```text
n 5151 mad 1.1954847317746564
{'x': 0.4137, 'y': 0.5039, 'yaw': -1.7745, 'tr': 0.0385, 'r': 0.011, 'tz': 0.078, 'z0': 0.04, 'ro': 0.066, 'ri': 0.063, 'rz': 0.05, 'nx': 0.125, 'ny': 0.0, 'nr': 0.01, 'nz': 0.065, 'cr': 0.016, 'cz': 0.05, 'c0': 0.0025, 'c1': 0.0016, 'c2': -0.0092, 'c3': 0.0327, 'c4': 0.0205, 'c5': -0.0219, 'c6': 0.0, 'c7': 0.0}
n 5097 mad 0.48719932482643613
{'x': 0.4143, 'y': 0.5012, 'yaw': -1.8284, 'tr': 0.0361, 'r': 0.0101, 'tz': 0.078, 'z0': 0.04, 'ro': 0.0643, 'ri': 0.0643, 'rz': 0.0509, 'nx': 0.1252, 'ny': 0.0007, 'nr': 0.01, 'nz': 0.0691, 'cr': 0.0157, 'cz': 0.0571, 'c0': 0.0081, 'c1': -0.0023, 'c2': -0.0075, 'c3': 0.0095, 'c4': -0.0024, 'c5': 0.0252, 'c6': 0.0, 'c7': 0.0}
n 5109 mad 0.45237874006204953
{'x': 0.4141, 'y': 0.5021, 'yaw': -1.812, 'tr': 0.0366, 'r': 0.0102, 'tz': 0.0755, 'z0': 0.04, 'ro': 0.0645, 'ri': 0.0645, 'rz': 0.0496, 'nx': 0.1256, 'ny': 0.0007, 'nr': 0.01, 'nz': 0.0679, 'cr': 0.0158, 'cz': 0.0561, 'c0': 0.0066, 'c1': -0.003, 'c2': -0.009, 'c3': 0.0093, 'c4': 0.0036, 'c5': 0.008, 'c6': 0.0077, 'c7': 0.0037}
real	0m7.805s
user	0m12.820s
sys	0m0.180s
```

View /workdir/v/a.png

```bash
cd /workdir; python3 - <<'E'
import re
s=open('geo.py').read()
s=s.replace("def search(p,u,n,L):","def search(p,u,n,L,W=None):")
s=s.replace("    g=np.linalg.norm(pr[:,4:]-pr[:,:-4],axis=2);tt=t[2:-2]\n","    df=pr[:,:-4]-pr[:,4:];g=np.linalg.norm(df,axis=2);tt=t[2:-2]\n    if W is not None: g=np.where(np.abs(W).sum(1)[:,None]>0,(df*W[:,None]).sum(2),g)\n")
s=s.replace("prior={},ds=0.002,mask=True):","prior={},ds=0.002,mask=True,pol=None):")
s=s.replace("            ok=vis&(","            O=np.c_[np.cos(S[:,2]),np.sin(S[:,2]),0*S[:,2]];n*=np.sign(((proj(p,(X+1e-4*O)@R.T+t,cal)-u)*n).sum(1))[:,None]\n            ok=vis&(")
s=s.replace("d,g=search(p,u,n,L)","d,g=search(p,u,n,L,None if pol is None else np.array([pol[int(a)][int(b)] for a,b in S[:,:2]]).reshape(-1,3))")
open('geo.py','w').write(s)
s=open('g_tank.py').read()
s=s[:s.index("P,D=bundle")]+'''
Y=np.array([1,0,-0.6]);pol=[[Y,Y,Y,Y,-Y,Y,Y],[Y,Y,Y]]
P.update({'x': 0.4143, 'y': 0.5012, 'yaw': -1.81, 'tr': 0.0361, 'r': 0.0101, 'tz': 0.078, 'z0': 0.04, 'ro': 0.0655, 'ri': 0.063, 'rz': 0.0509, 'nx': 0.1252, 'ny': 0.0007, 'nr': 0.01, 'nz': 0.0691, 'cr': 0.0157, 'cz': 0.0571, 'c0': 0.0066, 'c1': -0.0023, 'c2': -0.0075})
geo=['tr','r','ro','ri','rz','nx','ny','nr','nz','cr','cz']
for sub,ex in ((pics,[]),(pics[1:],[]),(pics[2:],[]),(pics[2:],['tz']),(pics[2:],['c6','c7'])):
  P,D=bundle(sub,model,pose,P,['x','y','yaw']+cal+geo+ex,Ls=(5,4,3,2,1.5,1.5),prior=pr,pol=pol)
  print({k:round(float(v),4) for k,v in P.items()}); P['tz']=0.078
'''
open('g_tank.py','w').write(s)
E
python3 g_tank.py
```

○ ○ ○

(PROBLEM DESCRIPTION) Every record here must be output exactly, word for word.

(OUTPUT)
```text
n 5151 mad 1.1954847317746564
{'x': 0.4137, 'y': 0.5039, 'yaw': -1.7745, 'tr': 0.0385, 'r': 0.011, 'tz': 0.078, 'z0': 0.04, 'ro': 0.066, 'ri': 0.063, 'rz': 0.05, 'nx': 0.125, 'ny': 0.0, 'nr': 0.01, 'nz': 0.065, 'cr': 0.016, 'cz': 0.05, 'c0': 0.0025, 'c1': 0.0016, 'c2': -0.0092, 'c3': 0.0327, 'c4': 0.0205, 'c5': -0.0219, 'c6': 0.0, 'c7': 0.0}
n 5097 mad 0.48719932482643613
{'x': 0.4143, 'y': 0.5012, 'yaw': -1.8284, 'tr': 0.0361, 'r': 0.0101, 'tz': 0.078, 'z0': 0.04, 'ro': 0.0643, 'ri': 0.0643, 'rz': 0.0509, 'nx': 0.1252, 'ny': 0.0007, 'nr': 0.01, 'nz': 0.0691, 'cr': 0.0157, 'cz': 0.0571, 'c0': 0.0081, 'c1': -0.0023, 'c2': -0.0075, 'c3': 0.0095, 'c4': -0.0024, 'c5': 0.0252, 'c6': 0.0, 'c7': 0.0}
n 5109 mad 0.45237874006204953
{'x': 0.4141, 'y': 0.5021, 'yaw': -1.812, 'tr': 0.0366, 'r': 0.0102, 'tz': 0.0755, 'z0': 0.04, 'ro': 0.0645, 'ri': 0.0645, 'rz': 0.0496, 'nx': 0.1256, 'ny': 0.0007, 'nr': 0.01, 'nz': 0.0679, 'cr': 0.0158, 'cz': 0.0561, 'c0': 0.0066, 'c1': -0.003, 'c2': -0.009, 'c3': 0.0093, 'c4': 0.0036, 'c5': 0.008, 'c6': 0.0077, 'c7': 0.0037}
real	0m7.805s
user	0m12.820s
sys	0m0.180s
```

View /workdir/v/a.png

```bash
cd /workdir; python3 - <<'E'
import re
s=open('geo.py').read()
s=s.replace("def search(p,u,n,L):","def search(p,u,n,L,W=None):")
s=s.replace("    g=np.linalg.norm(pr[:,4:]-pr[:,:-4],axis=2);tt=t[2:-2]\n","    df=pr[:,:-4]-pr[:,4:];g=np.linalg.norm(df,axis=2);tt=t[2:-2]\n    if W is not None: g=np.where(np.abs(W).sum(1)[:,None]>0,(df*W[:,None]).sum(2),g)\n")
s=s.replace("prior={},ds=0.002,mask=True):","prior={},ds=0.002,mask=True,pol=None):")
s=s.replace("            ok=vis&(","            O=np.c_[np.cos(S[:,2]),np.sin(S[:,2]),0*S[:,2]];n*=np.sign(((proj(p,(X+1e-4*O)@R.T+t,cal)-u)*n).sum(1))[:,None]\n            ok=vis&(")
s=s.replace("d,g=search(p,u,n,L)","d,g=search(p,u,n,L,None if pol is None else np.array([pol[int(a)][int(b)] for a,b in S[:,:2]]).reshape(-1,3))")
open('geo.py','w').write(s)
s=open('g_tank.py').read()
s=s[:s.index("P,D=bundle")]+'''
Y=np.array([1,0,-0.6]);pol=[[Y,Y,Y,Y,-Y,Y,Y],[Y,Y,Y]]
P.update({'x': 0.4143, 'y': 0.5012, 'yaw': -1.81, 'tr': 0.0361, 'r': 0.0101, 'tz': 0.078, 'z0': 0.04, 'ro': 0.0655, 'ri': 0.063, 'rz': 0.0509, 'nx': 0.1252, 'ny': 0.0007, 'nr': 0.01, 'nz': 0.0691, 'cr': 0.0157, 'cz': 0.0571, 'c0': 0.0066, 'c1': -0.0023, 'c2': -0.0075})
geo=['tr','r','ro','ri','rz','nx','ny','nr','nz','cr','cz']
for sub,ex in ((pics,[]),(pics[1:],[]),(pics[2:],[]),(pics[2:],['tz']),(pics[2:],['c6','c7'])):
  P,D=bundle(sub,model,pose,P,['x','y','yaw']+cal+geo+ex,Ls=(5,4,3,2,1.5,1.5),prior=pr,pol=pol)
  print({k:round(float(v),4) for k,v in P.items()}); P['tz']=0.078
'''
open('g_tank.py','w').write(s)
E
python3 g_tank.py
```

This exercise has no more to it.